現在、改めてコーチングをじっくり学んでいます。

皆様はコーチングに対してどのような印象をお持ちでしょうか。

実は、私もそうでしたが、コーチングをいくつかあるコミュニケーション手法の一つと捉えている人は多いように思います。
しかし、少し学んでみると、これは少しもったいない考えだったなと
思うようになりました。

私はコーチングとは、マネジメントを機能させるベースのコミュニケーションツールであり、チームで働く人なら全員がその概念とスキルを身に着けておくとよいものだと考えています。

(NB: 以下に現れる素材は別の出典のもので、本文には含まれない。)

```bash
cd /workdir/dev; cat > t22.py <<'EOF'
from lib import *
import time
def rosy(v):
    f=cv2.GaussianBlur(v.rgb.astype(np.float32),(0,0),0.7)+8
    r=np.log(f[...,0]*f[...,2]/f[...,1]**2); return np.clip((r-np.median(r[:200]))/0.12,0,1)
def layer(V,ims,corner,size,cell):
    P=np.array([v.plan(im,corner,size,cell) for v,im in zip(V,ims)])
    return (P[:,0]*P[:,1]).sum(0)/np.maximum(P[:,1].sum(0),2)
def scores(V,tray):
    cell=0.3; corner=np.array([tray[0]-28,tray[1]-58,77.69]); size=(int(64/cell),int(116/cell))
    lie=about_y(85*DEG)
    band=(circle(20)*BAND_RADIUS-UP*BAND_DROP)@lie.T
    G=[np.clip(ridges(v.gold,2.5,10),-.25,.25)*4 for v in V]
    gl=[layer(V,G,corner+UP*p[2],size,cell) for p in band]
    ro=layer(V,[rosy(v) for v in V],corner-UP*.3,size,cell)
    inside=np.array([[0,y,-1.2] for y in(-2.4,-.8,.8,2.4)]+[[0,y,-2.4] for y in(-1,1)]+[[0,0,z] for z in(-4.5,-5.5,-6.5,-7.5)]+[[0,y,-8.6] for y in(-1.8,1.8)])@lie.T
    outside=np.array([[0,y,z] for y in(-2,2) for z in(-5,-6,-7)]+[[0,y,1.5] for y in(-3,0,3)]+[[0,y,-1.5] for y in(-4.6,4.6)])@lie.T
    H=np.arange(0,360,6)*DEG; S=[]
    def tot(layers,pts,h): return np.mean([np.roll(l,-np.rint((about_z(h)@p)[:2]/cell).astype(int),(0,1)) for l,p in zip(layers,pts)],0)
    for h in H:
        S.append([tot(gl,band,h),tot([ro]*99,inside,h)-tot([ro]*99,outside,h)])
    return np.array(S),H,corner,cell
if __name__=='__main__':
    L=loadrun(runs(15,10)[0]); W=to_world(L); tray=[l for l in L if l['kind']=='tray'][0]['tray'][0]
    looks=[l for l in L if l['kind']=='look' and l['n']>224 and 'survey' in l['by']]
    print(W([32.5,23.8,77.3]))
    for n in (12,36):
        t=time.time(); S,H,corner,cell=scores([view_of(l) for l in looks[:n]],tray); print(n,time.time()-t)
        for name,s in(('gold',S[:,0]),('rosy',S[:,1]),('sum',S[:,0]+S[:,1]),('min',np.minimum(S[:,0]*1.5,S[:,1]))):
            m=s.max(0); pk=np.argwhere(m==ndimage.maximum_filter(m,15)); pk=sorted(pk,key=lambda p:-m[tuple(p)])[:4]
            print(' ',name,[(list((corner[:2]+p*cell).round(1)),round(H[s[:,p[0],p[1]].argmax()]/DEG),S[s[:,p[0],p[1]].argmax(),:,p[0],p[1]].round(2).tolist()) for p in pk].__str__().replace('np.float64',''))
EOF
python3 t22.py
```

というのも、コーチングのもっとも特質すべき点は、相手と意見が異なるときに、相手の納得感を引き出して、お互いに合意することにあると思っており、この手法は、どの職場でもとても有益なものだからです。

ポイントは「納得感」のある合意というところです。

日常のコミュニケーションでは、意識しなければ、
納得感を置き去りにした指示、命令、伝達となりがちです。

・部下が思ったように動いてくれず、強く言うと反発して距離ができてしまう

・上司が自分のことを理解してくれず、モチベーションが下がる

上記のようなマネジメントでよく起きる問題も、その原因に
納得感のある合意ができていないこともあるのではないでしょうか。

その意味でコーチングは広く組織のコミュニケーション問題の解決に
役に立ってくれます。

また、何か戦略や方針を進める上でも、日々の一つひとつの
コミュニケーションの質が変わることのインパクトは大きく、
本質的な組織の変化が起きます。

コーチングの基礎理論として一つご紹介したいのがABC理論です。

ご存知の方も多いと思いますが、

感情は出来事(A)そのものが起因するのではなく、各々の解釈(B)
によって生み出された結果(C)であるという考え方のことを言います。
ABCはそれぞれ以下の頭文字をとっています。

A:Activating event(出来事)

B:Belief(解釈、信念、固定観念)

C:Consequence(結果、帰結)

職場のコミュニケーションがうまく成立しないとき、
それぞれの個人が持つBを確認することが必要です。

例として、決算最終日で売上目標を大きく達成していない営業部に
2人の営業マン(鈴木さん、田中さん)がいるとします。

この出来事A(最終日に大きく目標数字が未達である)は事実として二人
にとって同じですが、

Bは2人の間で異なるかもしれません。

鈴木さんは、最終日に無理にお客様に受注をもらっても長期的な関係性を壊すだけだ。
お客様の都合を考えた方が将来仕事をもらえることにもつながる。

と解釈したとします。反対に田中さんは、

営業マンたるもの、最後の最後まで達成すべくなんとしても動くべきである。
無理にでもアポイントをもらい訪問するべきた。

と考えた(解釈した)とします。

この違いが結果として、二人の行動(C:結果)を変えることになります。

このような二人を見て、もし上司が指導するとしたら、変えないといけないのは、部下のCである行動ではなく、出来事の解釈の仕方であるBなのです。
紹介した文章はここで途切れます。